Omicron : le Japon tenté par une nouvelle période d'isolement

A model of Dejima, in Nagasaki

Plan de l'ancienne enclave étrangère de Dejima [fr], à Nagasaki. Il s'agissait d'un comptoir commercial indépendant réservé aux Européens entre 1634 et 1854, lors du sakoku (鎖国, politique isolationniste de l'époque Edo). Image originale de Hidetsugu Tonomura légèrement retouchée, sous les termes de la licence Attribution-NonCommercial 2.0 Generic (CC BY-NC 2.0)

[Sauf mention contraire, tous les liens de ce billet renvoient vers des pages web en anglais, ndt.]

Suite à l'identification d'un nouveau variant de COVID-19, le gouvernement japonais a brièvement tenté de fermer hermétiquement les frontières aériennes et marines. Cette décision soudaine a provoqué la peur ; les autorités ont été accusées de vouloir retourner aux deux siècles d'isolement national. Ils ont finalement fait machine arrière, ce qui a ajouté encore plus de confusion : qui serait autorisé à entrer dans le pays, et qui ne le serait pas ?
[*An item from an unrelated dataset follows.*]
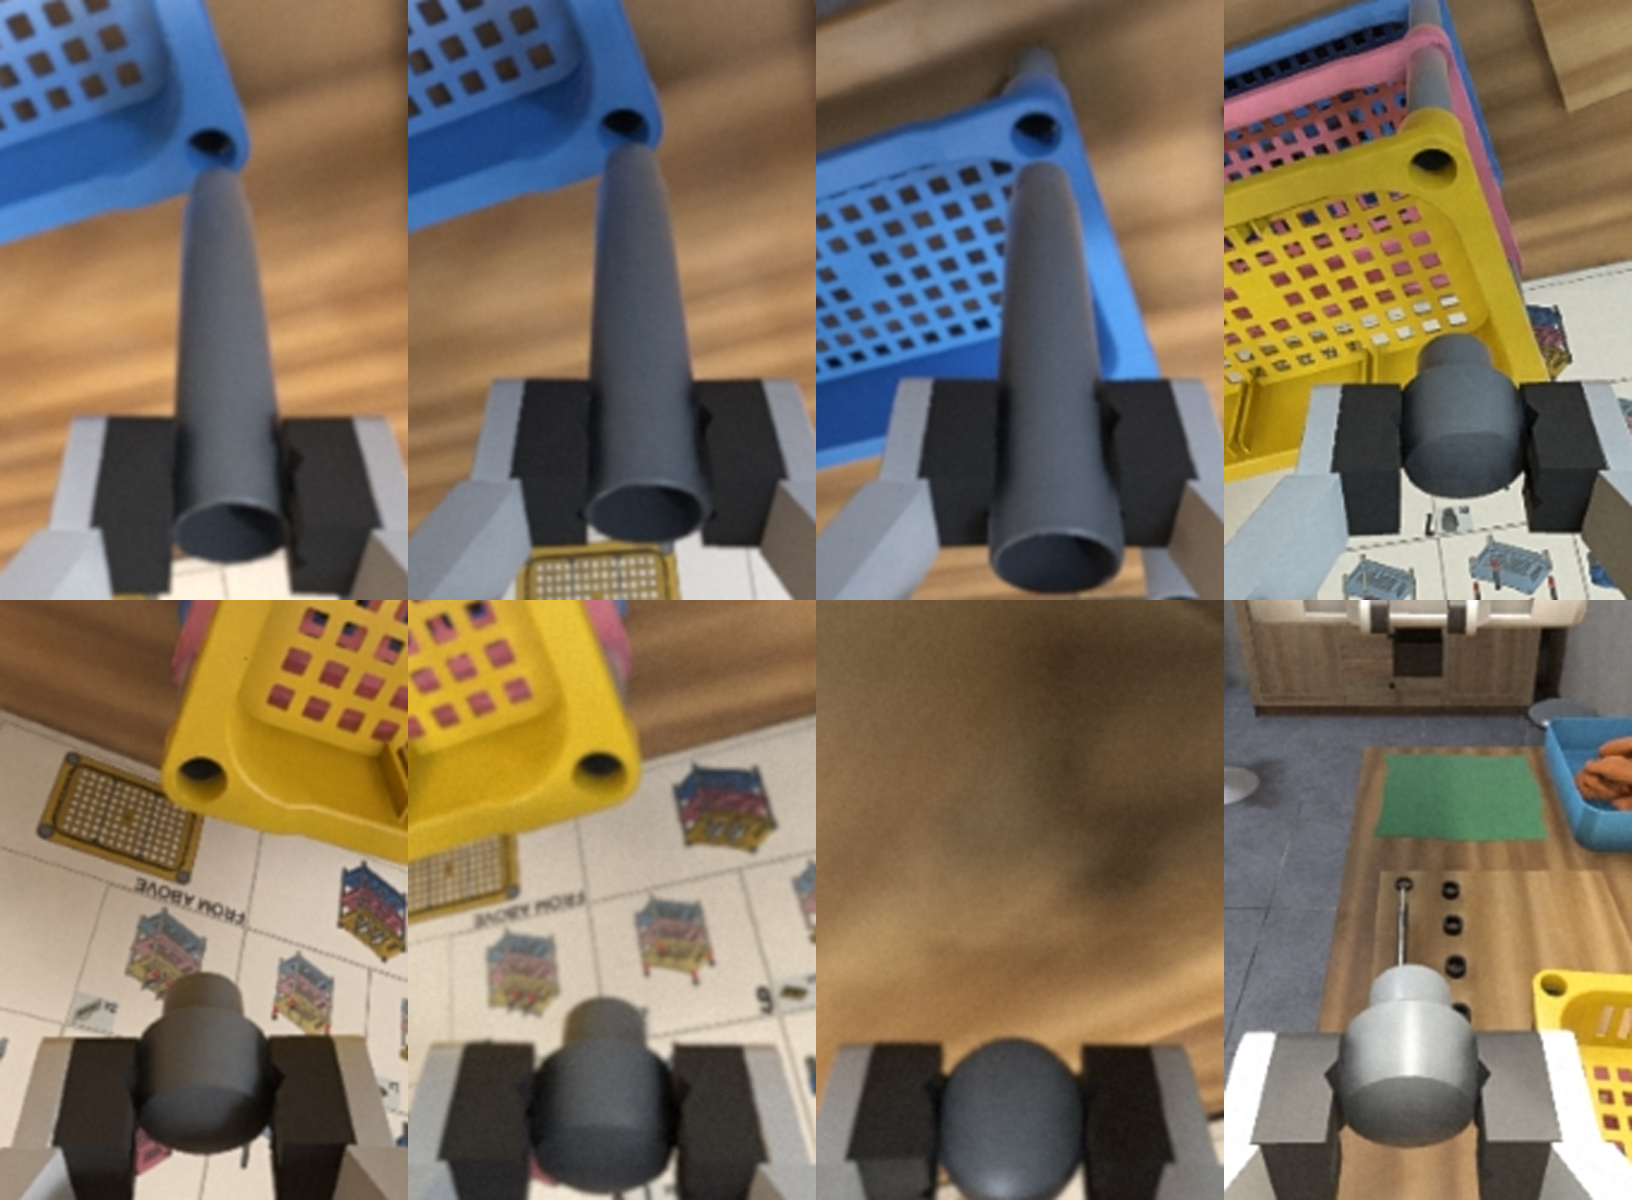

Dès le variant Omicron [fr] identifié en novembre 2021, le ministère du Territoire et des Transports a ordonné aux compagnies aériennes d'arrêter immédiatement toute réservation à bord de vols arrivant au Japon jusqu'à fin décembre.

Cette nouvelle mesure semblait aussi interdire l'entrée aux citoyens et citoyennes japonais·es, bafouant alors la constitution du pays, et, conséquence plus pressante, laissant des milliers de voyageurs et voyageuses aux portes du Japon.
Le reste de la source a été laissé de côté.